Bild: Bundeskanzlerin Angela Merkel am Donnerstag bei der Regierungserklärung …
Brüssel taz | Wilde EU-Gipfel hat Angela Merkel schon viele erlebt. Mal
galt es den Euro zu retten, mal wollte sie Griechenland rauswerfen. Oft
dauerten die Gipfelrunden bis tief in die Nacht. Beim Corona-Krisentreffen
im Juli 2020 hängte die Kanzlerin sogar ein paar Tage dran, um eine
Einigung zu erzwingen.
Doch der vermutlich letzte EU-Gipfel ihrer Amtszeit – er hat am Donnerstag
in Brüssel begonnen – setzt noch einmal einen schrillen Akzent: Merkel
bekennt sich zu den LGBT-Rechten! Gemeinsam mit 15 weiteren Staats- und
Regierungschefs hat sie einen Brief geschrieben, in dem sie für Toleranz
wirbt und Ungarn maßregelt.
„Anlässlich der Feier des International Lesbian Gay Bisexual and
Transgender Pride Day am 28. Juni“, hebt das ungewöhnliche Schreiben an.
Und es endet mit einem Bekenntnis zum Schutz der Persönlichkeit „einer
jeder Bürgerin und eines jedes Bürgers, [1][einschließlich ihrer sexuellen
Orientierung und Geschlechtsidentität“].
So politisch korrekt und sexuell aufgeschlossen hat sich Merkel noch nie
präsentiert – schon gar nicht im Kreise der EU-Granden, die sich sonst nur
mit hoher Diplomatie befassen und staubtrocken reden. Fast wirkt es, als
wolle die CDU-Politikerin ihrer EU-Bilanz zum Schluss noch einen bunten
Regenbogen aufsetzen. Doch wie ernst ist dieses späte Bekennerschreiben für
sexuelle Vielfalt wirklich gemeint? Was können sich LGBT und andere
Minderheiten in Ungarn von dem Appell kaufen – denn bis zuletzt hat Merkel
ihre schützende Hand über Regierungschef Viktor Orbán gehalten?
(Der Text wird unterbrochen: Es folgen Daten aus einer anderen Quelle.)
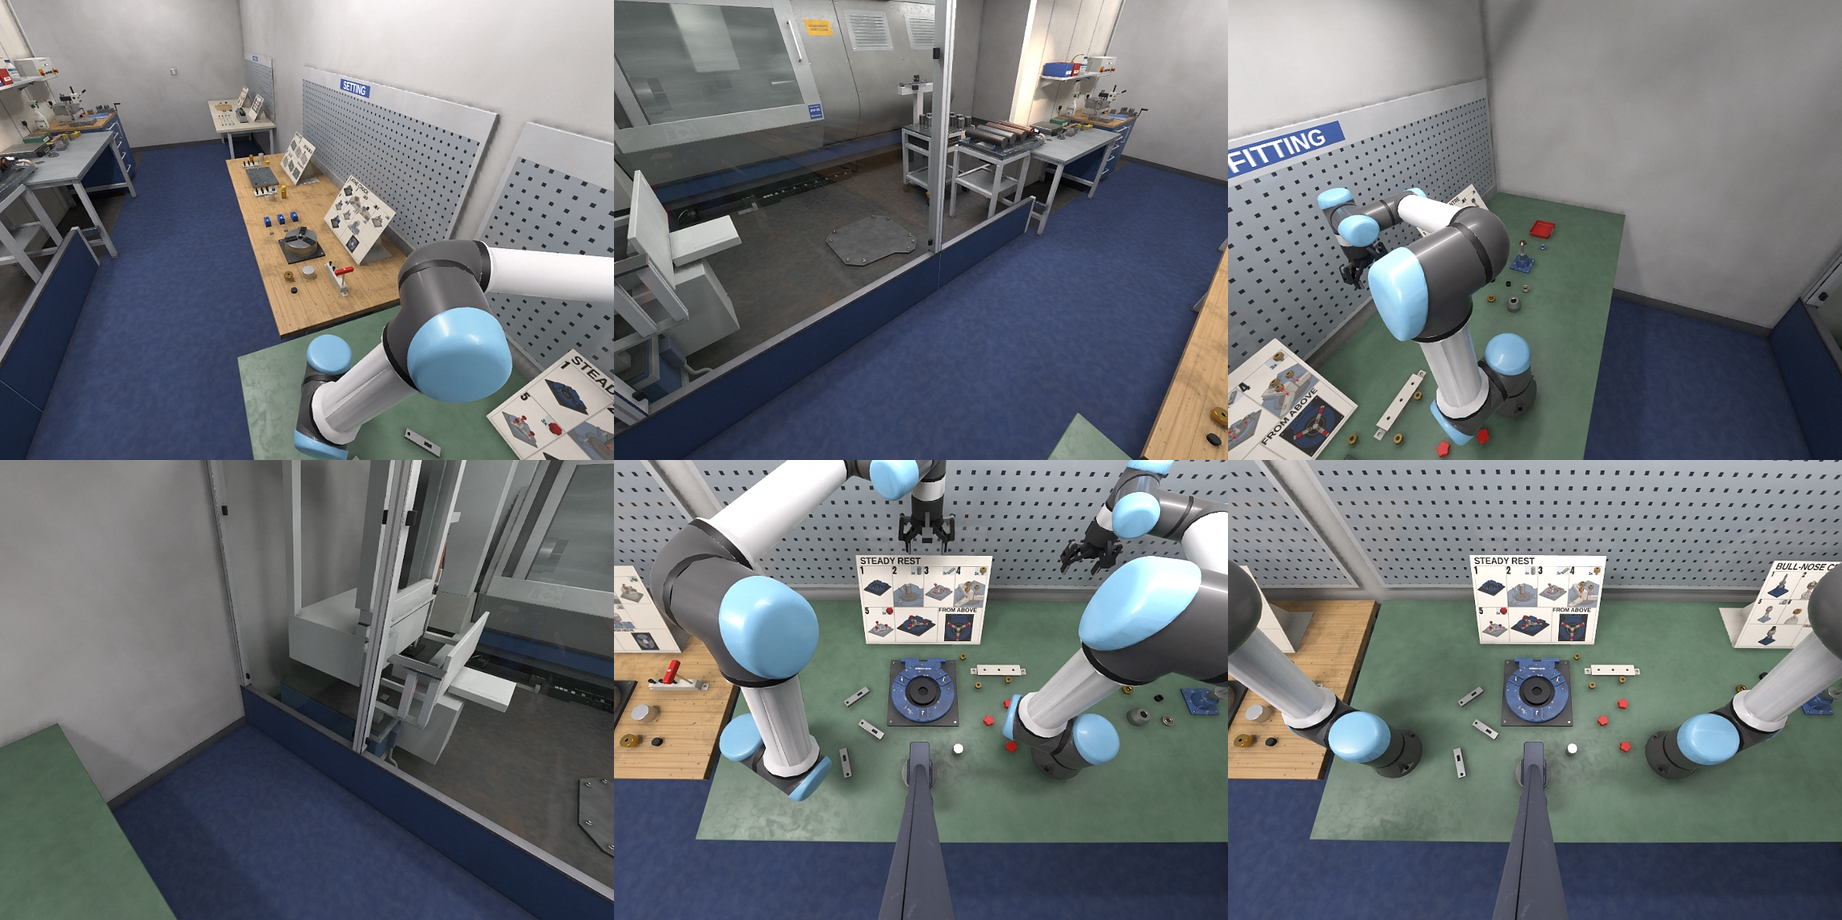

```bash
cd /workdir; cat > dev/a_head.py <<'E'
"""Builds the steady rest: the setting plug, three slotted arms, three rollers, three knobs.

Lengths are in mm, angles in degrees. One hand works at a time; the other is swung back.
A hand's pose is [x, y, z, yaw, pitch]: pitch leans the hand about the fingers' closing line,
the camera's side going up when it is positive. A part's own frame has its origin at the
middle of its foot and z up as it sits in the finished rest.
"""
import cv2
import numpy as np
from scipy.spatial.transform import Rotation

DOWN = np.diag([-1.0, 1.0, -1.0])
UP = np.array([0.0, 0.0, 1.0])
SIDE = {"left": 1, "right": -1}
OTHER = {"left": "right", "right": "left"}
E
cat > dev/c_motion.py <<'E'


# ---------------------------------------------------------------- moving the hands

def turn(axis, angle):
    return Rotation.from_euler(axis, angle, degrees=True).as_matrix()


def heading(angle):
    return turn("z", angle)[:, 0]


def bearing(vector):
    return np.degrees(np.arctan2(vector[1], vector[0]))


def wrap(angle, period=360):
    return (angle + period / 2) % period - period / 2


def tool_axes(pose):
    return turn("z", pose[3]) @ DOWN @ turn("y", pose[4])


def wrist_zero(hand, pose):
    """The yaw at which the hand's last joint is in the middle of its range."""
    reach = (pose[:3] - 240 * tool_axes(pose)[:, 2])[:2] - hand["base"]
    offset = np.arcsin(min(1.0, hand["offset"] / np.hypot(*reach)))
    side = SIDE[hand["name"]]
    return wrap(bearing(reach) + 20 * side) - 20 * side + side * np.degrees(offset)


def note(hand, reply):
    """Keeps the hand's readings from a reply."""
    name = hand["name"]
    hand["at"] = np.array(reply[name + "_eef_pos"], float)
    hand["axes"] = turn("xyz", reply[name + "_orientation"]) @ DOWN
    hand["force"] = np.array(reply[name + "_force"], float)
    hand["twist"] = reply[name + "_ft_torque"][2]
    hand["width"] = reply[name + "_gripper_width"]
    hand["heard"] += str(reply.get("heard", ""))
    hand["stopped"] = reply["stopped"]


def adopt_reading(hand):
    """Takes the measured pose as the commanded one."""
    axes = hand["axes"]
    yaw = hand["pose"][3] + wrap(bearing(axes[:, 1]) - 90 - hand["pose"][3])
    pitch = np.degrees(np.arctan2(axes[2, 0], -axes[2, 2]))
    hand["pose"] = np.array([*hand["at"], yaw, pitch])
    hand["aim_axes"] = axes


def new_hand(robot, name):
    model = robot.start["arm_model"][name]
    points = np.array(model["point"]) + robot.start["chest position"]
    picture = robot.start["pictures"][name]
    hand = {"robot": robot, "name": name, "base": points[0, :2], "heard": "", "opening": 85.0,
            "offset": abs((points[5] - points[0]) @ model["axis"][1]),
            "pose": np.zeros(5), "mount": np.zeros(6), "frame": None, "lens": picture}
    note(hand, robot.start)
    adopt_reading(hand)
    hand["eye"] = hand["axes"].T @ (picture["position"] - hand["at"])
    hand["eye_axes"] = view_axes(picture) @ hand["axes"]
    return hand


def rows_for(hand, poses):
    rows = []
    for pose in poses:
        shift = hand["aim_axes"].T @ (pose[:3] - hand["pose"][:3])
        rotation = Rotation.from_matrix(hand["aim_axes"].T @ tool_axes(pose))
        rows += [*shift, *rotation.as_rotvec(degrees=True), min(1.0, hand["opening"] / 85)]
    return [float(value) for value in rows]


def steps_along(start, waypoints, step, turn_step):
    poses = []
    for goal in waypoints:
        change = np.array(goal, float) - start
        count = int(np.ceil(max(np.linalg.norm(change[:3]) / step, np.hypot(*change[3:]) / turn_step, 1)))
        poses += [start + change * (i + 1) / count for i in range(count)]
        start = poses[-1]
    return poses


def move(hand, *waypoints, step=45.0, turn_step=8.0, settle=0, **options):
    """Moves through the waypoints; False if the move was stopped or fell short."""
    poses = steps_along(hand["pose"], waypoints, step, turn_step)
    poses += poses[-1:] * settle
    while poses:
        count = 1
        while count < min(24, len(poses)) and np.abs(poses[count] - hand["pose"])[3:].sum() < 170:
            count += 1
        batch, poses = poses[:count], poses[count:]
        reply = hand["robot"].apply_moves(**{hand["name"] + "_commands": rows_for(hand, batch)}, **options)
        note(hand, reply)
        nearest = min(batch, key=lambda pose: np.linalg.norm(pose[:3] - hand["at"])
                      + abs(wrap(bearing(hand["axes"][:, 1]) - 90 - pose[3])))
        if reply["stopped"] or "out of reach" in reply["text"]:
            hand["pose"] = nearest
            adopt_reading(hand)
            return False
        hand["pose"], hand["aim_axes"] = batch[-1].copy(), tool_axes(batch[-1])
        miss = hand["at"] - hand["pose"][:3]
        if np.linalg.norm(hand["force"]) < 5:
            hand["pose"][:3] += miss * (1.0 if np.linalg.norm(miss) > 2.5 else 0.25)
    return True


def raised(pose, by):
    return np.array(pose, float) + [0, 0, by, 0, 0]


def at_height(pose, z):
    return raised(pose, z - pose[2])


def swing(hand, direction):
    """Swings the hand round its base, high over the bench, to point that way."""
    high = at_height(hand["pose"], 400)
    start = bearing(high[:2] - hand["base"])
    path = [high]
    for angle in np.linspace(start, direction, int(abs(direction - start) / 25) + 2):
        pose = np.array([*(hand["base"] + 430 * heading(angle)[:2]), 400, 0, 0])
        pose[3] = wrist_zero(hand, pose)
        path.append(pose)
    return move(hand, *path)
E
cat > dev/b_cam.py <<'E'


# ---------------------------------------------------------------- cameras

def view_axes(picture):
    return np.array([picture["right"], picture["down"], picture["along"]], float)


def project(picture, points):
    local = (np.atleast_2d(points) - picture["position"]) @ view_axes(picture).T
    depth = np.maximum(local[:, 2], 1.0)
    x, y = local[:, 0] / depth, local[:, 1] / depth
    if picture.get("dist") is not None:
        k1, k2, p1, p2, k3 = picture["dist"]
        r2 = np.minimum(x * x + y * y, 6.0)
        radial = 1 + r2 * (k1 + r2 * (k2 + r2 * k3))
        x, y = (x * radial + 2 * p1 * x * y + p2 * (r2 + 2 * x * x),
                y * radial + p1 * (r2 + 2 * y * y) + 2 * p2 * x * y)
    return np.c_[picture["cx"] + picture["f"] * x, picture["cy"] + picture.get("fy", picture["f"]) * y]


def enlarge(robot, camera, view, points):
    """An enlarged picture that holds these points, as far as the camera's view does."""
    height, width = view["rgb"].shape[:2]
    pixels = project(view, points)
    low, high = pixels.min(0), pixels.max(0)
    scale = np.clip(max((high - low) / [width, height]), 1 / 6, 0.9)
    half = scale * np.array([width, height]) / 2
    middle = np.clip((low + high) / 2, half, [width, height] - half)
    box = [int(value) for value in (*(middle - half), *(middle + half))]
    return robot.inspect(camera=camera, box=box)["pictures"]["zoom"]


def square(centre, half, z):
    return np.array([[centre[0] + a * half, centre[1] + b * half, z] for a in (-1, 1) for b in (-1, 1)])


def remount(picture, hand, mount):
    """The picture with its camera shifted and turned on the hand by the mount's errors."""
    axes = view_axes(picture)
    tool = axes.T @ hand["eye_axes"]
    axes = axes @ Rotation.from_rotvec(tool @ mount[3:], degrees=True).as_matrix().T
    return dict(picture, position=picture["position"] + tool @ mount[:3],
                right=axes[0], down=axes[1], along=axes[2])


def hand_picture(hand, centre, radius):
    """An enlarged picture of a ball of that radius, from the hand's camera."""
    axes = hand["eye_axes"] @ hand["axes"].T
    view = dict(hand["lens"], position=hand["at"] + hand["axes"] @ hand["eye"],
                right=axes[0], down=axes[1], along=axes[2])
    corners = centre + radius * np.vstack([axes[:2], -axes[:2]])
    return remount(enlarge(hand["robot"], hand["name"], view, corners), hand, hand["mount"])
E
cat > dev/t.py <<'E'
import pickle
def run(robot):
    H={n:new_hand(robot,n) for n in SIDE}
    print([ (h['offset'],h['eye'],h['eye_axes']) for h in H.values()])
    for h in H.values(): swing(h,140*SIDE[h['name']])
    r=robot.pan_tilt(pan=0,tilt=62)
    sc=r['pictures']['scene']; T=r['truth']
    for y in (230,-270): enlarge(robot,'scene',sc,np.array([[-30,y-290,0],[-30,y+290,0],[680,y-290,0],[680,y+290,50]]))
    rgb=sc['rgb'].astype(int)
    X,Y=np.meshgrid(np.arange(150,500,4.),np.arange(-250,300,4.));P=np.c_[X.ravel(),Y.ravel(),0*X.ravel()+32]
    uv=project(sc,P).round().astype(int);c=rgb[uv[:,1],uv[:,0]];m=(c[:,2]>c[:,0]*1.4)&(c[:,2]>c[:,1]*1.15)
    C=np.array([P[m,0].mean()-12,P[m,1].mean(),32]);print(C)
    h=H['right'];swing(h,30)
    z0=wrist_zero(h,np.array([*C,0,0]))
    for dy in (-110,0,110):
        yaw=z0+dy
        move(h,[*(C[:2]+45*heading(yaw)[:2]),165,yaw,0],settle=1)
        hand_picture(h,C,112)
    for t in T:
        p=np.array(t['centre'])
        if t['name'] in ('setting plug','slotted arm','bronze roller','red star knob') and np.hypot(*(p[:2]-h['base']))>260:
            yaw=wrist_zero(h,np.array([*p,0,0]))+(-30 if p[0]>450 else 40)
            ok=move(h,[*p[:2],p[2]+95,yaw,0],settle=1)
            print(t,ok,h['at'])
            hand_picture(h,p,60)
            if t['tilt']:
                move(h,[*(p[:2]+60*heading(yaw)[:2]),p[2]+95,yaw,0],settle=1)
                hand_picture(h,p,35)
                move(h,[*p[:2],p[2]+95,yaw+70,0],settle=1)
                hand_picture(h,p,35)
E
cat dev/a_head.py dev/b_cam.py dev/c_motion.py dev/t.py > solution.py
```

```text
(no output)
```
## Merkel und das „deutsche Europa“
Was bleibt von Merkels Europapolitik – außer schönen Worten? „Ich bin
überzeugt, dass wir nur zusammen als Staatengemeinschaft erfolgreich die
Herausforderungen der Pandemie wie auch der anderen großen Aufgaben
meistern können“, hat die Kanzlerin im Bundestag erklärt.
In der Praxis hat Merkel jedoch oft völlig anders agiert – nicht gemeinsam
mit EU-Partnern, [2][sondern im deutschen Alleingang]. Das fing mit der
Weltfinanzkrise 2008 an, setzte sich in der Eurokrise fort – und mündete im
Vorwurf des Soziologen Ulrich Beck, mit ihrer machiavellistischen Politik
habe sie das „deutsche Europa“ errichtet, mit dem Kanzleramt als
EU-Regierung.
In Berlin streitet man das ab, Merkel wohlgesonnene Denker, wie der
Politikwissenschaftler Herfried Münkler, sehen Deutschland als
ausgleichende „Macht in der Mitte“. Fest steht, dass sich Merkel in der
Eurokrise den Ruf einer eisernen Zuchtmeisterin erworben hat, die erst dann
nachgibt, wenn sie ihren Willen bekommen hat.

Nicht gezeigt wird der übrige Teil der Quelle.